Q. What do you find in particular, most exciting about single-use contact lenses, that brings you to recommend them to the patients in your care?

A. The biggest benefit of single-use contact lenses are the ocular health benefits, namely less red-eye symptoms and lower risk of infection. As an eye care provider, I have an obligation to educate patients on modality changes that may reduce their infection risk. Wearing a contact lens with UV protection decreases UV damage to the eye with has numerous health benefits as well.

Q. Do you find that your patients express positive feedback about daily disposables, and what is it that they are most happy with?

A. Yes, often. Patients are impressed with the improved comfort and vision that daily disposable lenses offer. Its hard to beat having a clean fresh lens every day.

Q. Will it be more expensive for me if I need to use a new pair of contacts every day?

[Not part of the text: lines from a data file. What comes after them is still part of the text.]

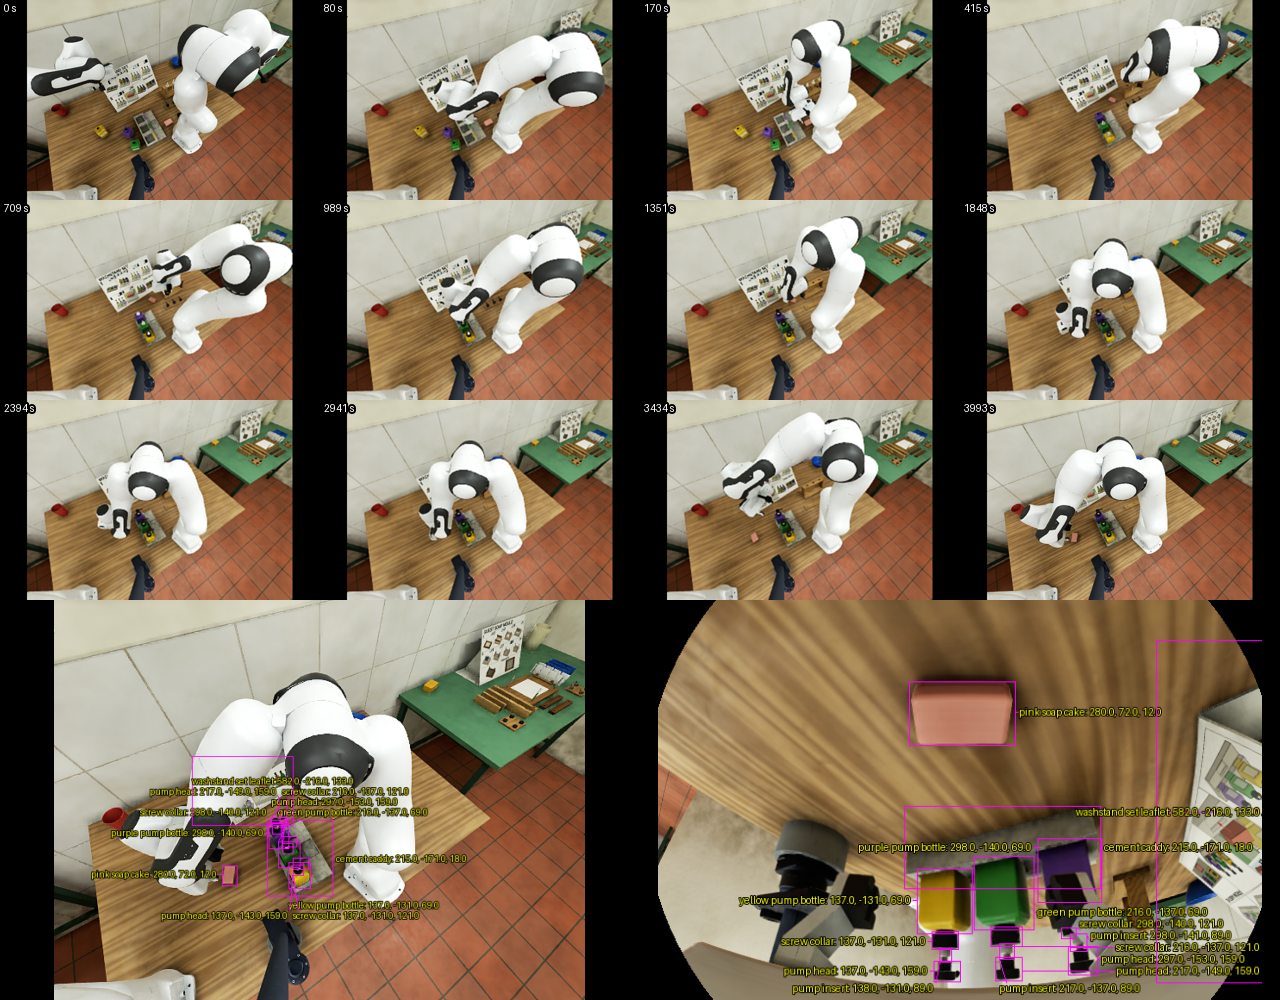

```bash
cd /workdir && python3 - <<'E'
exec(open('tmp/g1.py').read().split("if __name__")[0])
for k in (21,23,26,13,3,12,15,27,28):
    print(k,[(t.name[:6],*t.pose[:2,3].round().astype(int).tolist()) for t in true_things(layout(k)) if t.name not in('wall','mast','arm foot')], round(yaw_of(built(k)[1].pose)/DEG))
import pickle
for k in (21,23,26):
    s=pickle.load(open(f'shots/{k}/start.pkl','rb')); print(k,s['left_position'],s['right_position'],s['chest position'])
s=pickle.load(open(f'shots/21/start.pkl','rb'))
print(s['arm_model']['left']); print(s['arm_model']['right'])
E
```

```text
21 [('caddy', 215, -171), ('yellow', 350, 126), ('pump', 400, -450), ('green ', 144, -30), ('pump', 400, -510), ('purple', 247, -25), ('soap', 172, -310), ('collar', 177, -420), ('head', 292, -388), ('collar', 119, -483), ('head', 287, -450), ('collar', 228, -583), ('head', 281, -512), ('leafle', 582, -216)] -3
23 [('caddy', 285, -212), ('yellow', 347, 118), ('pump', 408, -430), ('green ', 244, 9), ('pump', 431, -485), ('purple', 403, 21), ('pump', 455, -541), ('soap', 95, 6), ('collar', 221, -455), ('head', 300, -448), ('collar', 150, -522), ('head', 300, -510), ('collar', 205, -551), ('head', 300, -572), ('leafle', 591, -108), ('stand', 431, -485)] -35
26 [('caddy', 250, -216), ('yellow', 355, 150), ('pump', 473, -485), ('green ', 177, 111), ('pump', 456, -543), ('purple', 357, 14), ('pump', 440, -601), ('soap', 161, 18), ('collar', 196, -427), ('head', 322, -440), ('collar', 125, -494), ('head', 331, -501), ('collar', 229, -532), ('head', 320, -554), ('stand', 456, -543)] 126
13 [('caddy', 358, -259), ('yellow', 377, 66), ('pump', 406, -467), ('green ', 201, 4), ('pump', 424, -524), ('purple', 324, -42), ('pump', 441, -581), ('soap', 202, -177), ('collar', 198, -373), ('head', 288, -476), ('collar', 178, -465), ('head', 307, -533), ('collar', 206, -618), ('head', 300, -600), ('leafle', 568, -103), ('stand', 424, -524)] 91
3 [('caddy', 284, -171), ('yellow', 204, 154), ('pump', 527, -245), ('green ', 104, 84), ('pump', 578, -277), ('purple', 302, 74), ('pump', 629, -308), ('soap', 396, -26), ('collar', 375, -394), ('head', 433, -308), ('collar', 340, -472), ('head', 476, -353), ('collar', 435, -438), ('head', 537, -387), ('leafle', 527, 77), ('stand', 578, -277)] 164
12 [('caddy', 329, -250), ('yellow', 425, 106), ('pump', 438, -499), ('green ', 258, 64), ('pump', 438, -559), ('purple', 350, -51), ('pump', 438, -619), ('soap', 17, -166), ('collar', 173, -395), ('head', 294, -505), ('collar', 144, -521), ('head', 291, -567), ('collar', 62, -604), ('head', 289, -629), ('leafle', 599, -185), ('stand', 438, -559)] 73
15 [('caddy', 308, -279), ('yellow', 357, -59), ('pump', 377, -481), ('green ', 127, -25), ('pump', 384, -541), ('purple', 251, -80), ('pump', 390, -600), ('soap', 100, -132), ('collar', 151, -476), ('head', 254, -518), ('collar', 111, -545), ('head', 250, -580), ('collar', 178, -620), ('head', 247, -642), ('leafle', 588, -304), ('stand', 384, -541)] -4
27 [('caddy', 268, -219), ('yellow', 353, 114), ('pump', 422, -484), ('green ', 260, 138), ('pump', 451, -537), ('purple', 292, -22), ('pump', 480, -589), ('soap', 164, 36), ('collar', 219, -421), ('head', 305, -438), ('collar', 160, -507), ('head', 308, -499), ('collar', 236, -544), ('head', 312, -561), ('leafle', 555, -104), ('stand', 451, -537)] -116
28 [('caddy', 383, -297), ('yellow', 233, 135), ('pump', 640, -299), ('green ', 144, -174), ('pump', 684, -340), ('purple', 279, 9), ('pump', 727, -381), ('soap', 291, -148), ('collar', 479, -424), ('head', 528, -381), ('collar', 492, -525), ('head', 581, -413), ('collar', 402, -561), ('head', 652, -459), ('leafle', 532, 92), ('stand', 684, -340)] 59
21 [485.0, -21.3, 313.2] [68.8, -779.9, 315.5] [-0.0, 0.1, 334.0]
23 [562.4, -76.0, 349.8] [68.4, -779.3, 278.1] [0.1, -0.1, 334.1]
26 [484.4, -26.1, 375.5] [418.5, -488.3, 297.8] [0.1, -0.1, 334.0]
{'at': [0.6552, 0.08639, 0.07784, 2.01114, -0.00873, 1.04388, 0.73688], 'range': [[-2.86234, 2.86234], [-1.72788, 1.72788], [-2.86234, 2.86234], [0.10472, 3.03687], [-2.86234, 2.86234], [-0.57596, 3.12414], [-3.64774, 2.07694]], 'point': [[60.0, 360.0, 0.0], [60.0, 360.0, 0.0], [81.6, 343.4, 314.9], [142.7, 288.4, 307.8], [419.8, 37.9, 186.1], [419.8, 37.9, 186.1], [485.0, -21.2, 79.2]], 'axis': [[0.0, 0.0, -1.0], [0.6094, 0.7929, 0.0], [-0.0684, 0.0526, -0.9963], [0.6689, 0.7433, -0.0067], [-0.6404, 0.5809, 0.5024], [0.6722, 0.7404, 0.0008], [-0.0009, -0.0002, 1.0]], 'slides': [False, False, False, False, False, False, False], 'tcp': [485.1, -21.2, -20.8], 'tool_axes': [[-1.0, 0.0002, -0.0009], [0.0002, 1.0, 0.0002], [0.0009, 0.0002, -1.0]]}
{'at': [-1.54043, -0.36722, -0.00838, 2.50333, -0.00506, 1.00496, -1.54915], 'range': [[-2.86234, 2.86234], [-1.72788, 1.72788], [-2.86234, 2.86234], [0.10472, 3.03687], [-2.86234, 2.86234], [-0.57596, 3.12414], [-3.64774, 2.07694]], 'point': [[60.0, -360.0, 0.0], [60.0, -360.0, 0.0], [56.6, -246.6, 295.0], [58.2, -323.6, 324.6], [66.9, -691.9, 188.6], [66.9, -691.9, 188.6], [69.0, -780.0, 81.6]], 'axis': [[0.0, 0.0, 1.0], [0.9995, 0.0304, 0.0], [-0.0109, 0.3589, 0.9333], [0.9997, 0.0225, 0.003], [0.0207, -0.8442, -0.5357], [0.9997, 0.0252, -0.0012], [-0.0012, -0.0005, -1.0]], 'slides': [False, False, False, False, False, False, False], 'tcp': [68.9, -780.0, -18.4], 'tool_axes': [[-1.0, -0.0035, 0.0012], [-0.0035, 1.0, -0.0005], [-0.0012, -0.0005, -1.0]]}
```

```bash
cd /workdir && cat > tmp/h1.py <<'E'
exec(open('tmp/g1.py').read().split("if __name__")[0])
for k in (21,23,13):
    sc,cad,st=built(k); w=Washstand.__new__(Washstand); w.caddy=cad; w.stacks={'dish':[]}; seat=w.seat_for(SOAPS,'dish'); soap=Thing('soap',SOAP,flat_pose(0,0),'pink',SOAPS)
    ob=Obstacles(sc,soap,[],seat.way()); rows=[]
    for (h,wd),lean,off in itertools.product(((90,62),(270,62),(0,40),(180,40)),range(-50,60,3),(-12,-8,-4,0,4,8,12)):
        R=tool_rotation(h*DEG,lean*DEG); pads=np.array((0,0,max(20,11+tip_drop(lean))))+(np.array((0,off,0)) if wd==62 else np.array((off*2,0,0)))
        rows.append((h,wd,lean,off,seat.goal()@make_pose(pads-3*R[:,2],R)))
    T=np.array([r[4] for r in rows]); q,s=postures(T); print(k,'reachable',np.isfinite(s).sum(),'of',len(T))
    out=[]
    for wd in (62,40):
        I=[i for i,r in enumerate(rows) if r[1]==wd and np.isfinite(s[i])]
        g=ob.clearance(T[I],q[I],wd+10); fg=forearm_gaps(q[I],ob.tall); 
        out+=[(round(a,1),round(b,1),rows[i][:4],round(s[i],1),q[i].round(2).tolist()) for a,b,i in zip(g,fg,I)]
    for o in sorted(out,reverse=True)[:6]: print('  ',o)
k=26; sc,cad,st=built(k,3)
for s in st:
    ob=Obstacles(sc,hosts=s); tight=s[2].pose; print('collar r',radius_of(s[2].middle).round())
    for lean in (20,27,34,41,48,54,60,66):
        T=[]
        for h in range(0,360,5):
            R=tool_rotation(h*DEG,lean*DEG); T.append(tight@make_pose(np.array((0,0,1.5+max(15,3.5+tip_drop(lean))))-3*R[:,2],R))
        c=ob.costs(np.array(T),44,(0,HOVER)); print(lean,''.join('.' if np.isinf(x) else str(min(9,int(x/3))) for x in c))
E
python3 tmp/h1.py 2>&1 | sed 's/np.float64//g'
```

A. Daily disposable lenses are typically more expensive than other modalities. However, insurance plans and FSAs can be used to offset the cost, as well as manufacturer rebates that can be upwards of $200 off an annual supply. Patients also save about $120 a year, by not needing to purchase contact lens solutions.

Q. Are there certain conditions of the eye, or any other reason why you would specifically recommend to a patient the use of single-use contact lenses?

A. One condition where patients benefit from daily disposables are patients with mild to moderate dry eye disease. Daily disposable contact lenses offer patients with dry eye disease improved comfort that often translates into longer wear times. Patients that suffer from allergies frequently report fewer symptoms when wearing daily disposables. Its really hard as just about every patient can benefit from daily disposable contact lenses.

Q. Are daily disposable contacts available for patients that wear specialty contact lenses?

A. Daily disposable lenses are available for patients with astigmatism and multifocal (for presbyopia). However, at this time custom specialty lenses do not come in daily disposables.

Q. Is there anyone that is just not a candidate for daily disposable contacts?

A. Patients that over-wear contact lenses are not good candidates for daily disposables because these lenses cannot be slept in. Patients with corneal diseases, corneal scars, or requiring a more custom contact lens fit may not be good candidates for daily disposables.

Q. Is there any further information that patients should know about daily disposables vs. traditional, or reusable contacts?

A. Daily disposables contact lenses are the fastest growing segment of the contact lens market. About 80% of our contact lens patient population wears daily disposal contact lenses. Due to the enormous vision and eye health benefits, we predict that in 5 years daily disposables will be the only contact lenses made.